Jimingyi et sa montagne dans le lointain
 La particularité du village de Jimingyi, c’est qu’il est en effet entièrement fortifié, cela lui donne une fière allure ! L’origine du village remonte au XIIIe siècle, à l’époque de la dynastie des Yuan, c’était un relais de poste, reliant Pékin à la Mongolie. Les messagers pouvaient par exemple changer de chevaux et s’arrêter pour la nuit. L’architecture que l’on rencontre aujourd’hui est toutefois plus récente et provient des dynasties Ming et Qing. De nombreux temples datant de cette époque, parfois en ruines, parfois restaurés, sont disséminés dans le village. Ces temples sont caractéristiques de la religion populaire ou traditionnelle de Chine, avec un mélange de personnalités bouddhiste, taôiste et confucéenne.
Temple restauré à Jimingyi
Il va pleuvoir...
Pour passer la nuit dans le village, il faut demander aux villageois aux alentours. Pour 50 yuans, soit 6 euros, il est possible de passer la nuit avec le repas du soir et le petit déjeuner compris.

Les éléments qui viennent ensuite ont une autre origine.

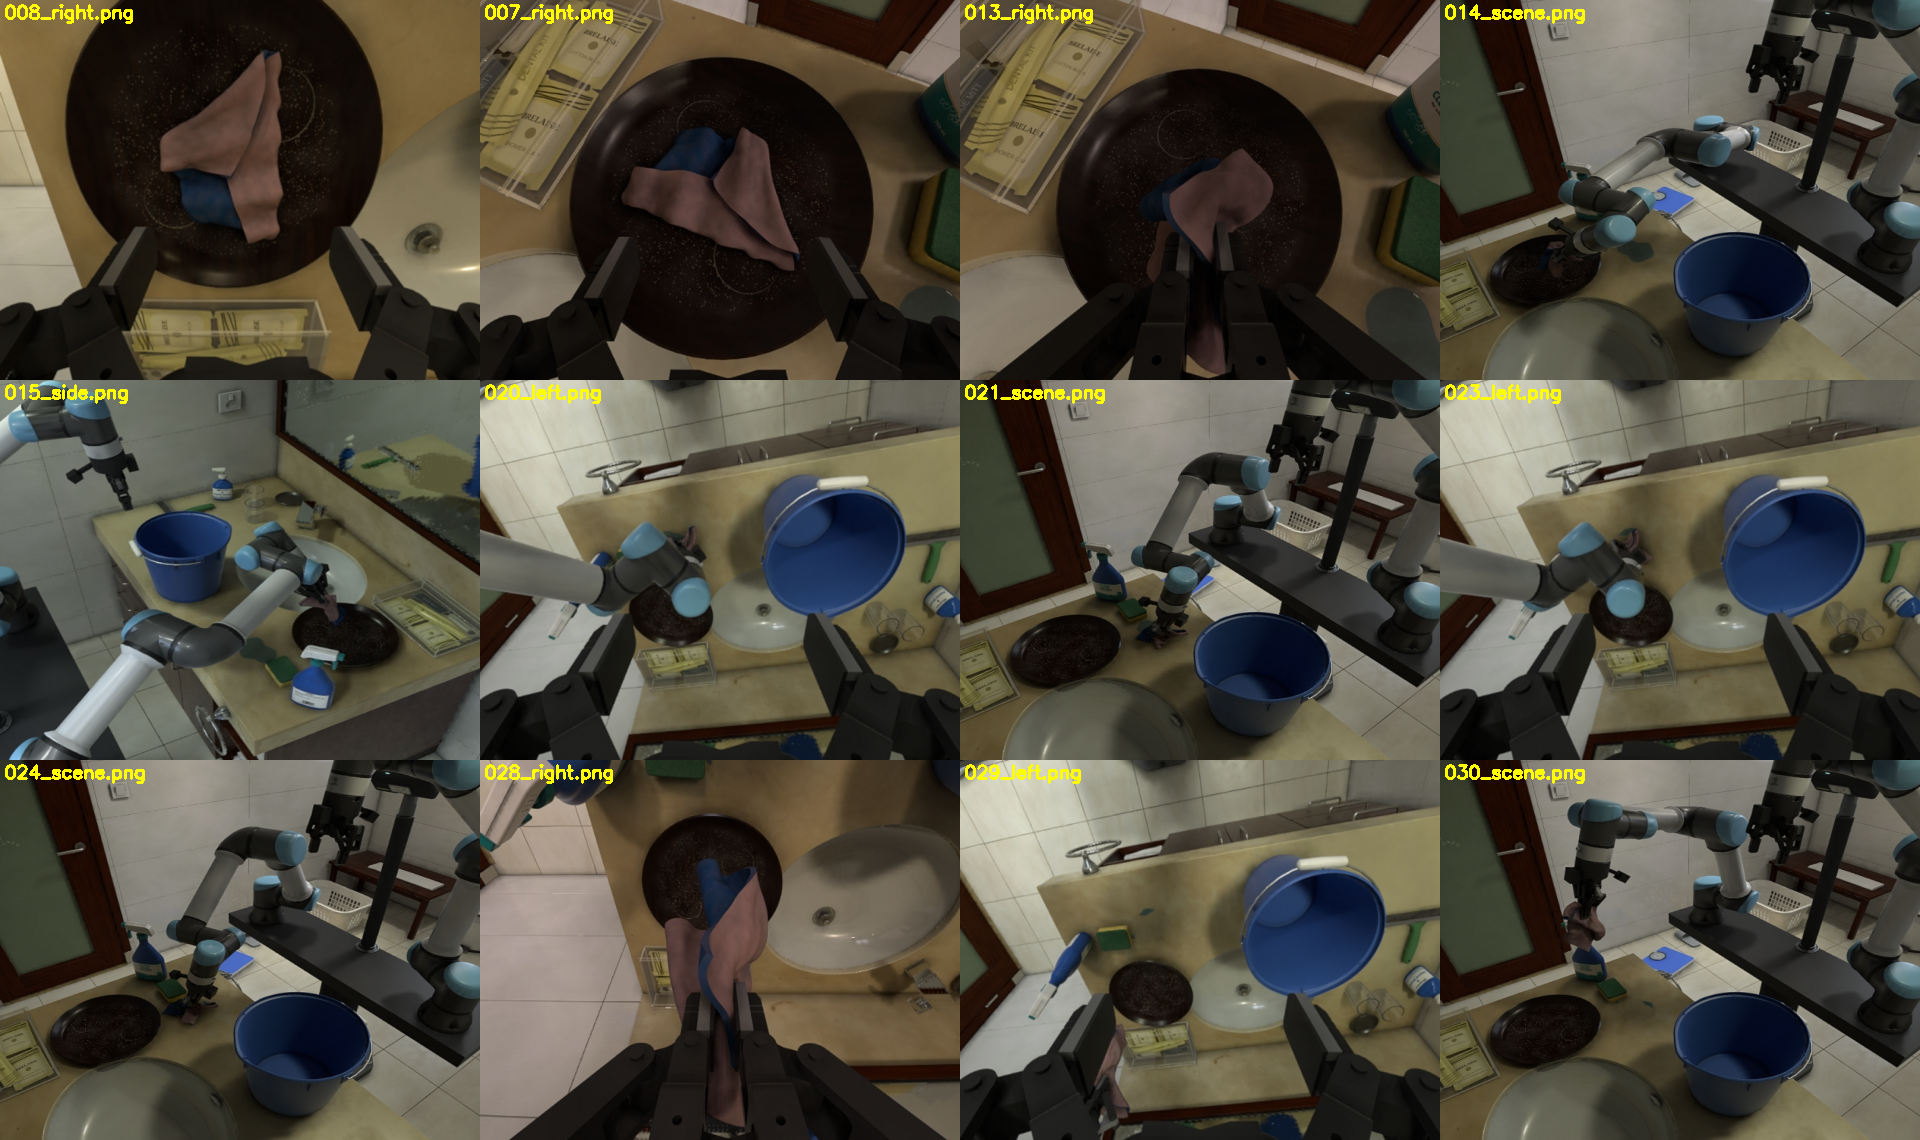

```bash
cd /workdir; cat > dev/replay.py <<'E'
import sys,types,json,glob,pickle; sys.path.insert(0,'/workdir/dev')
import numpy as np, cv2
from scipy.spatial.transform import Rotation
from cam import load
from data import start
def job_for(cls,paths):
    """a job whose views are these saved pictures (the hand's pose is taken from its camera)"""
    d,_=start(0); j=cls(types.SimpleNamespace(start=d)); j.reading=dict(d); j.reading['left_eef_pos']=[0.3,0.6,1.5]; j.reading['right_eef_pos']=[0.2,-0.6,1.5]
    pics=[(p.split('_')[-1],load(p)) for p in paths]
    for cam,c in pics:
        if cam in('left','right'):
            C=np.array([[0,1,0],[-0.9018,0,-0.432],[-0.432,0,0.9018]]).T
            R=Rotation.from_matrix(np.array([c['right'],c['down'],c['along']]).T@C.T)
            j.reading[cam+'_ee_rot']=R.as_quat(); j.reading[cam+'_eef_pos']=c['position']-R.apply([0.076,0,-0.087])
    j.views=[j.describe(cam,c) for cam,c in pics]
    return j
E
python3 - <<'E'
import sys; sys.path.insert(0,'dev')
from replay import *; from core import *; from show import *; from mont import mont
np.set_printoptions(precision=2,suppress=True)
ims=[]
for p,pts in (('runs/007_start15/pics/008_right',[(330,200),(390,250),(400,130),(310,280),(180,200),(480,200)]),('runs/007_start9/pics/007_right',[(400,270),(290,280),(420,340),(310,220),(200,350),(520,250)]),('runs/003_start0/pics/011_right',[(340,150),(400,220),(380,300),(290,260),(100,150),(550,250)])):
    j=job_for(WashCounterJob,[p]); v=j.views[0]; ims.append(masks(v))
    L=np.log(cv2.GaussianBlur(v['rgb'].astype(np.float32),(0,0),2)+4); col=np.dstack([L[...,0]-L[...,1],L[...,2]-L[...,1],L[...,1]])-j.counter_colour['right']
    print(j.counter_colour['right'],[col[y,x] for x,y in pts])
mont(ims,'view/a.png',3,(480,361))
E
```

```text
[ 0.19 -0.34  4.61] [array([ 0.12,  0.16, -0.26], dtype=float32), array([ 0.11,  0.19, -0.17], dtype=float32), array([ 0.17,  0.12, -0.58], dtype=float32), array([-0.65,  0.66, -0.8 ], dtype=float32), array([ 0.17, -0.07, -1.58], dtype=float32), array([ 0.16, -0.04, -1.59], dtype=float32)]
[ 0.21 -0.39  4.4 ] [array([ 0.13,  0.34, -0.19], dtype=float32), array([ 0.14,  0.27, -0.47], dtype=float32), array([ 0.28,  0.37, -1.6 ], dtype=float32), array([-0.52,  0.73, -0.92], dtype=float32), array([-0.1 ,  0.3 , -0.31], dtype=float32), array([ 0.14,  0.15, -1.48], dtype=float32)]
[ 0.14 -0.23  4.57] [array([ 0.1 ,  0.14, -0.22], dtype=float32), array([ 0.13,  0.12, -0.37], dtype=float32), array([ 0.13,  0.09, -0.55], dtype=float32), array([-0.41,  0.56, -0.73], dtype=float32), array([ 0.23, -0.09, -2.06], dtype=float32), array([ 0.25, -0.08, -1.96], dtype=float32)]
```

Cela leur permet de mettre du beurre dans les épinards. D'ailleurs, la maison est entourée d'un mur, à l'intérieur, il y a un potager qui plairait sûrement à mon papa. Le soir, mon hôte me propose un verre d’alcool, c’est transparent comme la vodka, mais je soupçonne que c’est de l’alcool de riz. C’est particulièrement fort, et j’ai refusé poliment la deuxième offre.
J’ai rencontré une bande de jeune sur les remparts. En échangeant un peu d’anglais, je me suis fait de nouveaux amis, ils sont étudiants et passent également la fin de semaine dans la région. Ils ont tenté de m’apprendre beaucoup de mots en chinois que j’ai oublié pour la plupart. L’un d’entre eux m’a introduit au yuán fèn 緣份, qui peut se traduire par destin, affinité predestinée, un principe de rencontre. C’est un truc un peu philosophique ou spirituel chinois, pour ce que j’en ai compris, quelque chose dans le déterminisme. Cependant, moi je suis plutôt un adepte de l’indéterminé, du hasard total ou de la contingence. Mais ces réflexions métaphysiques ne nous ont pas empêché de visiter le village ensemble. Nous rencontrons un petit vieux, je crois que c’est le doyen du village, je n’ai pas bien compris. Il arbore quelques médailles et pensait que j’étais américain. Lorsque je lui ai révélé que j'étais français (l'un de mes compagnons de route faisant office de traducteur), il n'avait pas l'air trop déçu, et il m’a demandé une photo avec lui malgré tout.
Le lendemain matin, nous nous levons de bonne heure pour grimper une montagne dont j’ignore le nom, mais c’est celle qui est proche de Jimingyi.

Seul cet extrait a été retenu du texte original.